Puberty, Growth and Early Sport Specialization

Puberty, Growth and Early Sport Specialization

Puberty, Growth, & Early Sport Specialization

Puberty is made up of a sequence of stages that affect skeletal, muscular and hormonal parts of the body. Puberty is defined as a phase of change and maturation of the body. The different stages are challenging and confusing due to the physical and emotional changes, as the timing for each phase is different for everyone. The different stages of puberty are classified as the Tanner stages or sexual maturity ratings (SMRs). These stages are a general guide to physical development, although each person has a different puberty timetable. The tanner stages are defined as:

  • Tanner stage 1 – this is before any of the physical signs of puberty appear. The brain sends signals to the body to prepare for the changes. The hypothalamus begins to release gonadotropin-releasing hormones (GnRHs) to the pituitary gland, which produces many hormones that control other parts of the body. These internal changes are the same for girls and boys.
  • Tanner stage 2 – marks the beginning of physical development for girls and boys.
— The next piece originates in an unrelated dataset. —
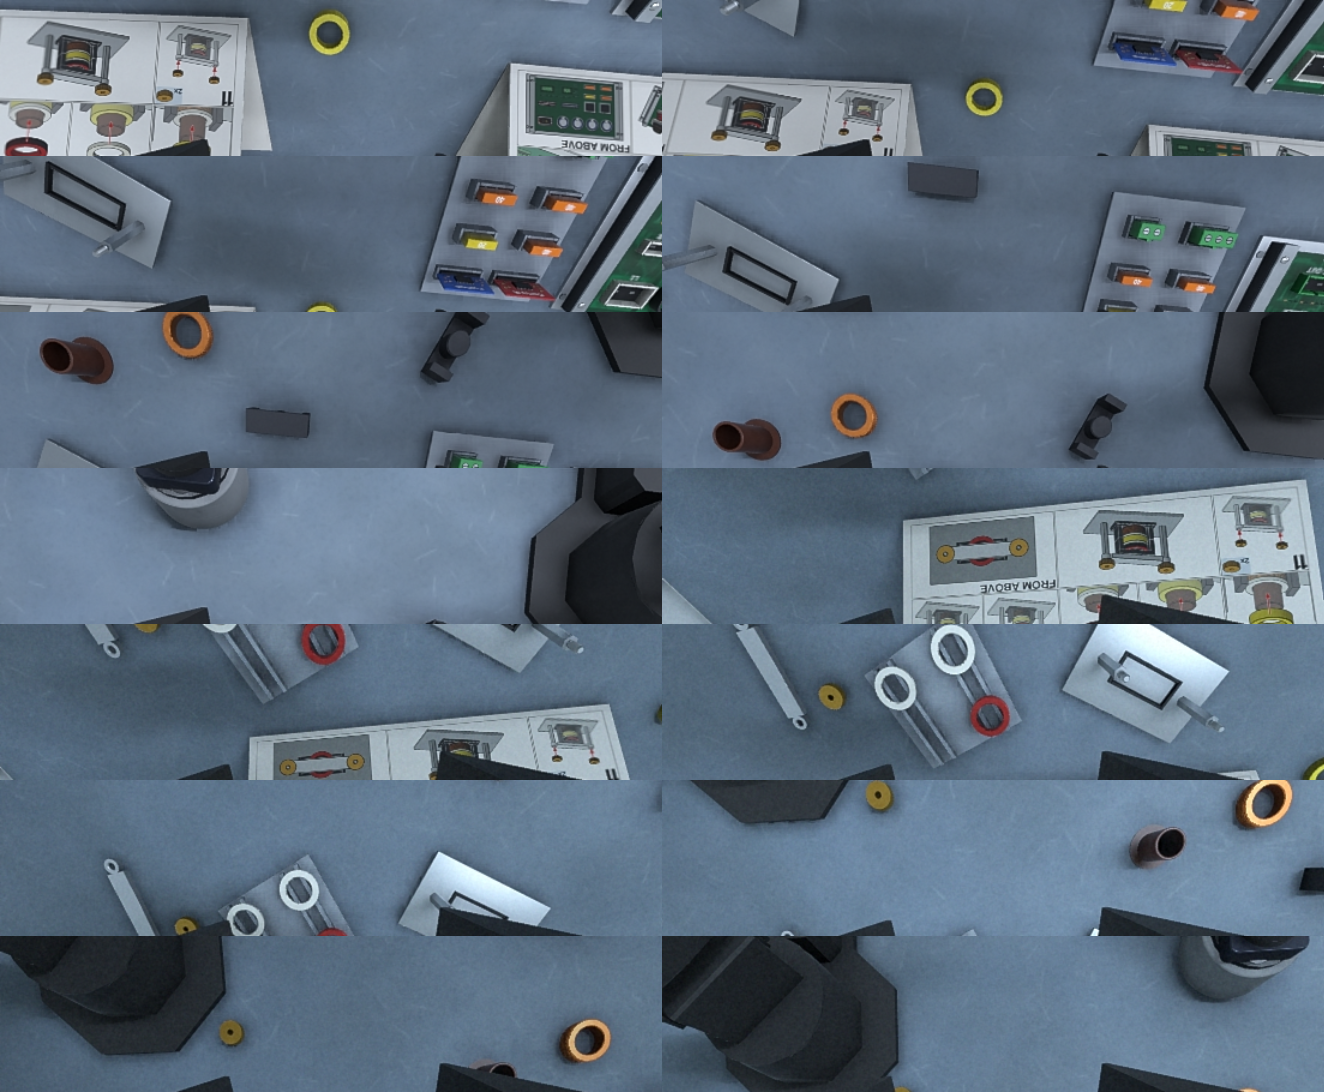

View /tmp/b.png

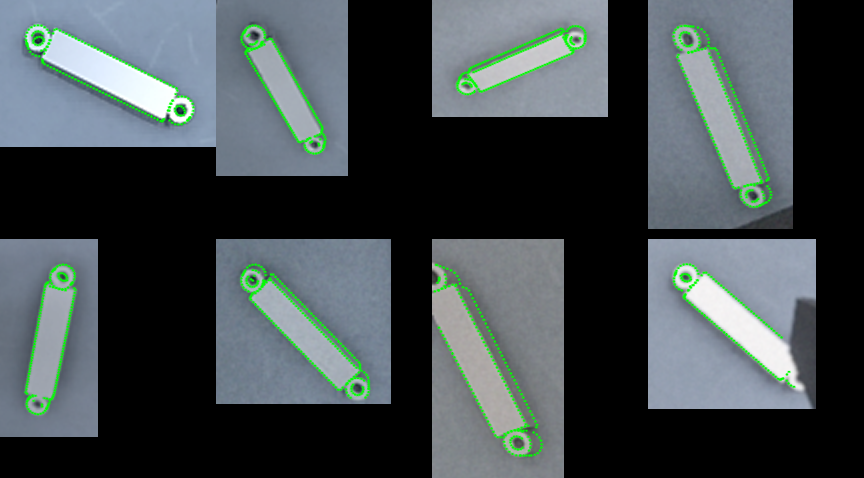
The first sign of breast developing under the nipples occurs in girls, while pubis hair start to grow in both genders.
  • Tanner stage 3 – physical changes are more obvious, with a noticeable growth spurt and increased hormones. There are muscle growth changes and increased height growth rate. Acne might start, as well as an increase in adult pattern fat distributions.
  • Tanner stage 4 – puberty is in full swing, with many changes noticed. Boys have a specific increase in muscle mass at this stage.
  • Tanner stage 5 – this is the culmination of a teenagers development, where they reach full physical maturation and final adult height.

Once puberty starts, there is a sharp increase in growth of about 8cm per year. Females begin their peak growth cycle 6-12 months before the onset of their first menstrual cycle, and then decrease after that. Males start their peak growth about 2 years later, right before the semen begins to develop in the seminal fluid. Growth spurts last longer in boys than in girls.

During puberty and development, nutrition is very important. During growth spurts, teenagers have greater nutritional needs in order to support their growth in height. This increased appetite results in increased consumption and therefore a well balanced diet is very important.

During puberty, adolescents undergo marked growth and significant musculoskeletal and physiological development. Changes include height changes and rapid increase in long bone length and in overall limb size and mass. We often see a decrease in coordination and neuromuscular control, which often results in problems such as avulsion fractures and apophysitis.

Avulsion fractures are when a small chip of bone is pulled off by a stronger muscle during a sudden, forceful muscle contraction during sports or activity. It is mostly managed conservatively and responds well to physiotherapy, which focuses on strengthening and gradual return to sport.

Apophysitis describes a condition of irritation and inflammation of a bony attachment point and is due to an overuse injury, usually seen with adolescents competing in sports with high training loads or repetitive movements. These include Osgood Schlatters and Severs disease. An apophysis describes the part of a bone where major ligaments and tendons attach.

Going through puberty can have an increased impact on the athletic performance in both positive and negative ways. There is an increase in body size, hormones and muscular strength, which can improve athletic performance. There may also be a temporary decrease in balance skills and the body’s control during a growth spurt. The quick increase in height and weight affects the centre of gravity and the teenager needs time to re-adjust their co-ordination and depth perception.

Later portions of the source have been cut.